The specification discloses a converter for correcting the resonance frequency between the backlit panel assembly of a liquid crystal display and the transformer of an AC inverter. The convert has on its both ends a first connector for plugging in a discharge tube connector and a second connector for plugging in a transformer circuit output connector of the AC inverter. In the middle, a parasitic capacitor correction apparatus connects both connectors to correct the parasitic capacity of the discharge tube. Therefore, the present invention can be applied to any liquid crystal display without employing any extra transformer circuit for the AC inverter. The price of it can be lowered by mass production.

Description

BACKGROUND OF THE INVENTION
1. Field of Invention
The invention relates to a structure of a converter for correcting the resonance frequency between the backlit panel assembly of a liquid crystal display and an transformer of an AC inverter, which corrects the parasitic capacitor to increase the whole efficiency of the AC inverter under the premise of not changing the transformer of the AC inverter, and, more particularly, to a converter which has on its both ends a first connector for plugging in a discharge tube connector and a second connector for plugging in a transformer circuit output connector, and in the middle a correction capacitor for correcting the parasitic capacity of the discharge tube.
2. Related Art
The transformer for driving discharge tubes such as the cold cathode florescent lamp, hot cathode florescent lamp, mercury lamp, sodium lamp, metal halide lamp, neon lamp, etc has been issued the R.O.C. patent with the U.S. Pat. No. 334,666. The main action of this invention is to have the best working resonance frequency between the ionized inductance on both sides of the AC inverter transformer of the discharge tube and the cold cathode tube of the backlit panel. Therefore, even though the voltage raising transformer is minimized to increase the driving frequency, the luminosity of the discharge tube will not get lowered. However, this type of transformer circuit for the AC inverter has a big defect; that is, it has to be designed case by case according to the individual liquid crystal display, thus the price of the product is relatively high.
Please refer to FIG. 1, which is an explosion view of the local structure of a conventional liquid crystal display. As shown in the figure, the liquid crystal display is composed of a liquid crystal panel 1 and a backlit panel 2. The light source is provided by a discharge tube, such as a cold cathode tube, positioned by the side of the backlit panel 2. To enhance the utility efficiency of the light, a thermal conducting reflection panel 4 similar to a silver plated pet film is provided on the outer side of the discharge tube 3. Conventional technology of connecting the discharge tube 3 with the transformer circuit of the AC inverter is to directly connect the connector 31 of the discharge tube 3 to the output connector of the transformer circuit.

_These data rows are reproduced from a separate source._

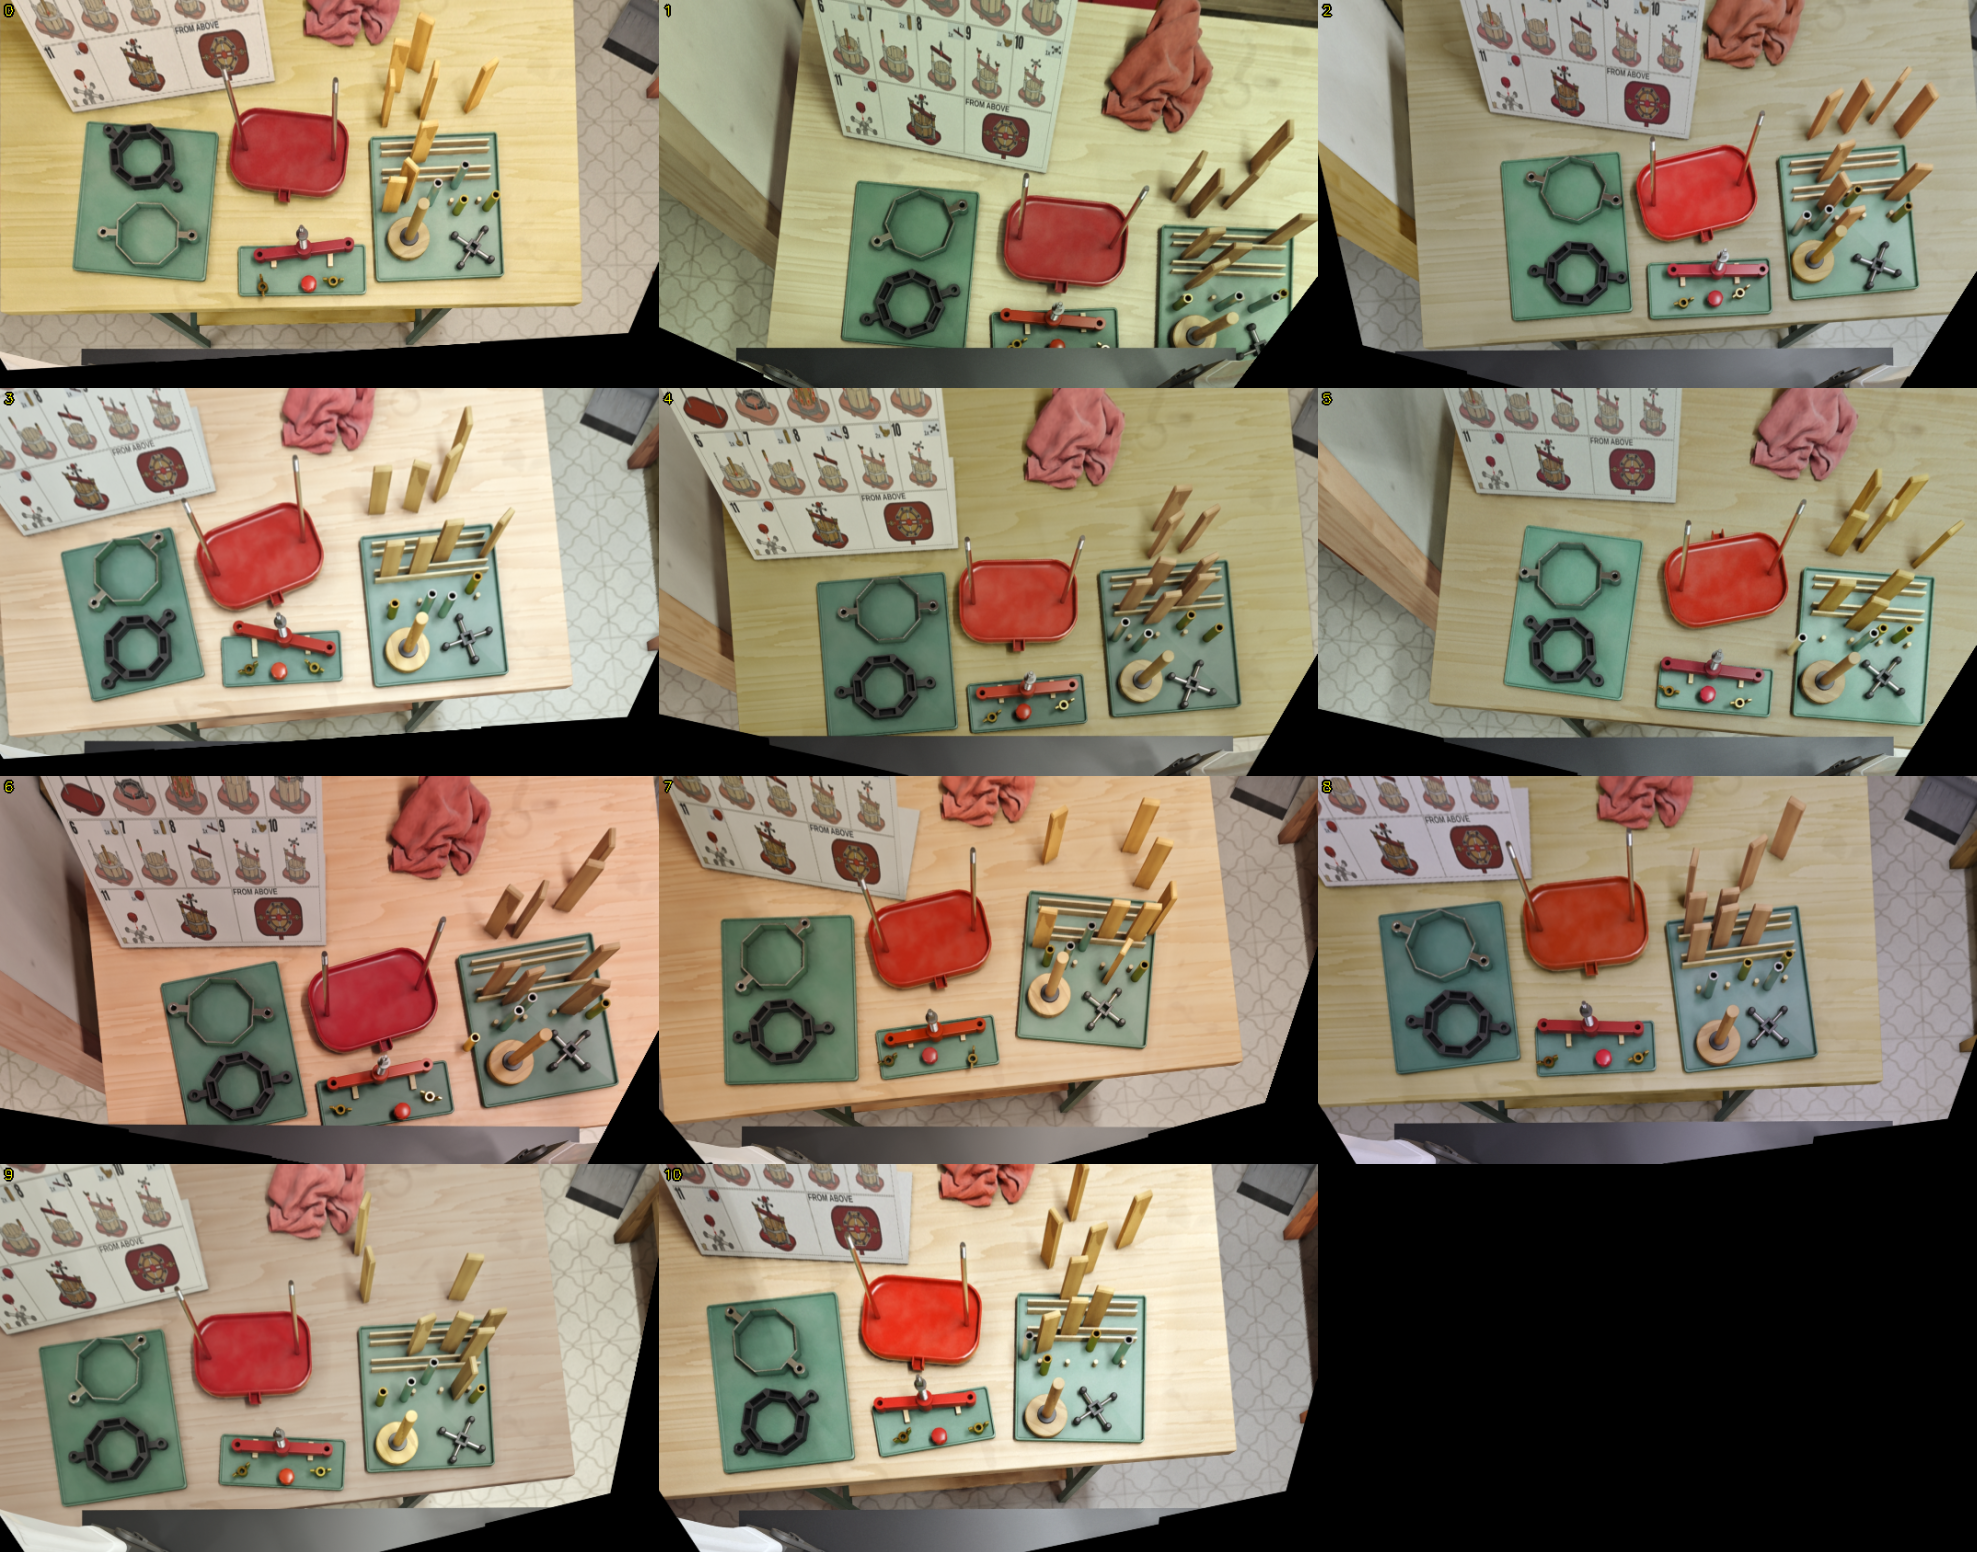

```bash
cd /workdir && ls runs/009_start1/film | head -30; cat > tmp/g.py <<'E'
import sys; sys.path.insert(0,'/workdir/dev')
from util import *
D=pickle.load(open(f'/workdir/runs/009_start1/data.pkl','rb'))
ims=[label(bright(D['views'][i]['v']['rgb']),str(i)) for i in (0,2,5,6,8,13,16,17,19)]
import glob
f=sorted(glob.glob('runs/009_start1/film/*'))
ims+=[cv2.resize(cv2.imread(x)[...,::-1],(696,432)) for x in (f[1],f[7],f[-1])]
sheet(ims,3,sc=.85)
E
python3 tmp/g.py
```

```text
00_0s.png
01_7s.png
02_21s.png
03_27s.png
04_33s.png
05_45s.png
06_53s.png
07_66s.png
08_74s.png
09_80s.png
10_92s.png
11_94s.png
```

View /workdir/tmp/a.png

When a liquid crystal display is used, the discharge tube 3 (taking a cold cathode tube as an example) is lit up to make the backlit panel 2 reflect light. The gas inside the cold cathode tube is ionized into ions and lights up the cold cathode tube. The backlit panel 2 is thus reflecting light therefrom. Since ions are good conductors of electricity, they and the cold cathode tube glass form a capacitor in the reflection panel 4 (silver film) with the air as the dielectric. This is called the parasitic capacitor. The value of the parasitic capacity varies with the material combination of the backlit panel 2 and the reflection panel 4. Although the transformer circuit of the cold cathode tube uses a voltage raising transformer, yet the inductance magnitude of this transformer and the parasitic capacity when the lamp is on have a very larger impact on the whole efficiency of the AC inverter working under assigned frequencies.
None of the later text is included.